At first glance, it seemed plausible that this lanky, ambitious man, with the scholarly wire-rims and equal command of English and Arabic, could indeed be such a bridge. CD sets of his engaging lectures on the Prophet Muhammad were in thousands of Muslim homes. American-born, he had a sense of humor, loved deep-sea fishing, had dabbled in get-rich-quick investment schemes and dropped references to “Joe Sixpack” into his sermons. A few weeks before the attacks he had preached in the United States Capitol.
Nine years later, from his hide-out in Yemen, Mr. Awlaki has declared war on the United States.
“America as a whole has turned into a nation of evil,” he said in a statement posted on extremist Web sites in March. Though he had spent 21 of his 39 years in the United States, he added, “I eventually came to the conclusion that jihad against America is binding upon myself, just as it is binding on every other able Muslim.”
His mix of scripture and vitriol has helped lure young Muslims into a dozen plots. He cheered on the Fort Hood gunman and had a role in prompting the attempted airliner bombing on Dec. 25, intelligence officials say. And last week, Faisal Shahzad, who is charged in the attempted bombing in Times Square, told investigators that Mr. Awlaki’s prolific online lectures urging jihad as a religious duty helped inspire him to act.

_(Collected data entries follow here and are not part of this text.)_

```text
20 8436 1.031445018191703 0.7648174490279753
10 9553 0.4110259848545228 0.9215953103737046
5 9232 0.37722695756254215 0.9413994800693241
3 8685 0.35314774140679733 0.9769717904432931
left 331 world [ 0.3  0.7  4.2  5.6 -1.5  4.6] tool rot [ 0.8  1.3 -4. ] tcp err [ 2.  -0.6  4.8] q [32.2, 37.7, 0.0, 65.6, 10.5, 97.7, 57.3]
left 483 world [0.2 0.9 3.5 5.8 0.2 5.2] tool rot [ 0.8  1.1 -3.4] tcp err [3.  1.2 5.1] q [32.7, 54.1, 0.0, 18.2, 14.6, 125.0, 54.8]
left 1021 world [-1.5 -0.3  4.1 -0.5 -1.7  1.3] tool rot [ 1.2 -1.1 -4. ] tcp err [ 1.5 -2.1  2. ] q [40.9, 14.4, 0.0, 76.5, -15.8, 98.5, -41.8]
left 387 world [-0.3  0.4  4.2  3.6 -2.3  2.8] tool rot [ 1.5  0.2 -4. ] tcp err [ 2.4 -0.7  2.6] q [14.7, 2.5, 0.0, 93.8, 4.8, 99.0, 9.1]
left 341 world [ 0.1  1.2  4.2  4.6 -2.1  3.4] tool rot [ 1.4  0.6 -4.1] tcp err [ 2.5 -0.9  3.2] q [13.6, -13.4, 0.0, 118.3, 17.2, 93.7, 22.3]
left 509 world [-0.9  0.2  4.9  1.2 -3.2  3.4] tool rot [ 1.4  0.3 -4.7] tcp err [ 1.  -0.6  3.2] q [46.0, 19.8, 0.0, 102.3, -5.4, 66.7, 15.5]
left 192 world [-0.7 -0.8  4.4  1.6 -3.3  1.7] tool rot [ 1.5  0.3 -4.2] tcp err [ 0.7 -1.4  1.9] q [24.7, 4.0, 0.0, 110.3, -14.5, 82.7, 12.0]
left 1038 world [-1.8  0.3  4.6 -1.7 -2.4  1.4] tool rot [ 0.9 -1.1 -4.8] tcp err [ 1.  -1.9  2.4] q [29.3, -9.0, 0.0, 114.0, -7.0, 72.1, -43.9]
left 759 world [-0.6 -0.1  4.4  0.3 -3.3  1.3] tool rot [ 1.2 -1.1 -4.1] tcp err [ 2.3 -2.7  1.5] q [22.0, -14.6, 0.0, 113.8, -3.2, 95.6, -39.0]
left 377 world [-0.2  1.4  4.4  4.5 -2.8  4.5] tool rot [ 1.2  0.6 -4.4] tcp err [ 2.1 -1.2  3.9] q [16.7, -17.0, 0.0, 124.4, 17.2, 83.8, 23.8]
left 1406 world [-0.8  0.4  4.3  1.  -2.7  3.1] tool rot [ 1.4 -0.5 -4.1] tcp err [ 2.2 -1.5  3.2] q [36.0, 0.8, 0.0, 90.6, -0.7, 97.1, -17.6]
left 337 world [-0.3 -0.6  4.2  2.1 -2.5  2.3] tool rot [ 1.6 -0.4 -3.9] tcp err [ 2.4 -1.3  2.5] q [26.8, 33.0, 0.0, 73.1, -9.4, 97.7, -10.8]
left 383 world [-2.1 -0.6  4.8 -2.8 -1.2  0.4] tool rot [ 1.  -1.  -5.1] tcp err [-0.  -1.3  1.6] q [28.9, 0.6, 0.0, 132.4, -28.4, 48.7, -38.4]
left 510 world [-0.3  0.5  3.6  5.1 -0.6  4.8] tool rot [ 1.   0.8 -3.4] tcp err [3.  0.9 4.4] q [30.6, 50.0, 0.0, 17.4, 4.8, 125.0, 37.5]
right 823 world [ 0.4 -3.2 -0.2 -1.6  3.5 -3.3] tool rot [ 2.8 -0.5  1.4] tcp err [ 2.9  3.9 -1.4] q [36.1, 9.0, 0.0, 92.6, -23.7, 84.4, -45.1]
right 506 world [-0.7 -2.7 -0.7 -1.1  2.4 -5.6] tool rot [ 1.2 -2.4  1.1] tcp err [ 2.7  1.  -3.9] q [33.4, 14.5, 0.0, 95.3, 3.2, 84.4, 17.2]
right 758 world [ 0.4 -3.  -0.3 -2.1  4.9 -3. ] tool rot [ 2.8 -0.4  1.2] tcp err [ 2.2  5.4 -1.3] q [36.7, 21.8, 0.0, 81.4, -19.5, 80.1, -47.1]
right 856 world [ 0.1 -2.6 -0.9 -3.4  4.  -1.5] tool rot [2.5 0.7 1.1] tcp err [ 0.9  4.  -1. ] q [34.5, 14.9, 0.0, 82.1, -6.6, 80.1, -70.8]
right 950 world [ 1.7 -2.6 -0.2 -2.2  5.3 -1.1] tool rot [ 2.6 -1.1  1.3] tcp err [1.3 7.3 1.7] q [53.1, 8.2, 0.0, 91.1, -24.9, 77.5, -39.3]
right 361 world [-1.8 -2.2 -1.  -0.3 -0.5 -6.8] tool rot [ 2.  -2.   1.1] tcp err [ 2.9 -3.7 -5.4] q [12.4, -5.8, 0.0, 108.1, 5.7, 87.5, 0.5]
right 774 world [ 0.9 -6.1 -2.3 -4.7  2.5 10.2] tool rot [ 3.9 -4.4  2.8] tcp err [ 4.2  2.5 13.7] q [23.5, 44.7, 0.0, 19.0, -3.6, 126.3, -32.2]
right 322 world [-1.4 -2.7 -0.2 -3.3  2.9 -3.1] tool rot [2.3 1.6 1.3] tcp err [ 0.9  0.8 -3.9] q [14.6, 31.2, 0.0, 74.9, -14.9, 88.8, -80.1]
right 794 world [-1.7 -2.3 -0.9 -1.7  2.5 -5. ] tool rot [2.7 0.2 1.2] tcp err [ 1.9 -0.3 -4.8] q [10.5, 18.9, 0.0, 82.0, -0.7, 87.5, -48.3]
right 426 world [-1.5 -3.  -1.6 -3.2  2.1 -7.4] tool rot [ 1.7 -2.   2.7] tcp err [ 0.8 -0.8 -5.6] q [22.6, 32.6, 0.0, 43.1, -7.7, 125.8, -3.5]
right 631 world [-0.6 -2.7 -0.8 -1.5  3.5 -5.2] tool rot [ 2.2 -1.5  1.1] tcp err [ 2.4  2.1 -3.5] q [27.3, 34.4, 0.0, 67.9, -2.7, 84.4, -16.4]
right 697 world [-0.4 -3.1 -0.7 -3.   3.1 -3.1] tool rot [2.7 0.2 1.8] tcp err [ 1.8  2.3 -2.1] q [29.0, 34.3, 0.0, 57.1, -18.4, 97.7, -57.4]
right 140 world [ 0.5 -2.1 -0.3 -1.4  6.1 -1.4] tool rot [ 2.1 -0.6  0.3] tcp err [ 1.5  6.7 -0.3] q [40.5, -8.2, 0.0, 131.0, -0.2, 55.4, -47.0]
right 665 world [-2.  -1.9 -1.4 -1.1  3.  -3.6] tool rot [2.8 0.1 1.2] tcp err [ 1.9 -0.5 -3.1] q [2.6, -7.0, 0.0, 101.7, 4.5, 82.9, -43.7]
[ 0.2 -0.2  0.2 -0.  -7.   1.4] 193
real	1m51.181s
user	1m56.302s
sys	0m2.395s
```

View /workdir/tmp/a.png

At a time of new concern about the attraction of Western Muslims to violent extremism, there is no figure more central than Mr. Awlaki, who has harnessed the Internet for the goals of Al Qaeda. Counterterrorism officials are gravely concerned about his powerful appeal for many others who are following his path to radicalization.
“He’s a magnetic character,” said Philip Mudd, a veteran of the C.I.A.’s Counterterrorism Center who just stepped down after nearly five years as a top F.B.I. intelligence adviser. “He’s a powerful orator in a revolutionary movement.”
Convinced that he is a lethal threat, the United States government has responded in kind. This year Mr. Awlaki became the first American citizen on the C.I.A.’s list of terrorists approved as a target for killing, a designation that has only enhanced his status with admirers like Shahidur Rahman, 27, a British Muslim of Bangladeshi descent who studied with Mr. Awlaki in London in 2003.
Other clerics equivocated about whether terrorist violence could be reconciled with Islam, Mr. Rahman said, but even seven years ago Mr. Awlaki made clear that he had few such qualms.
There's six pages of Times whitewash.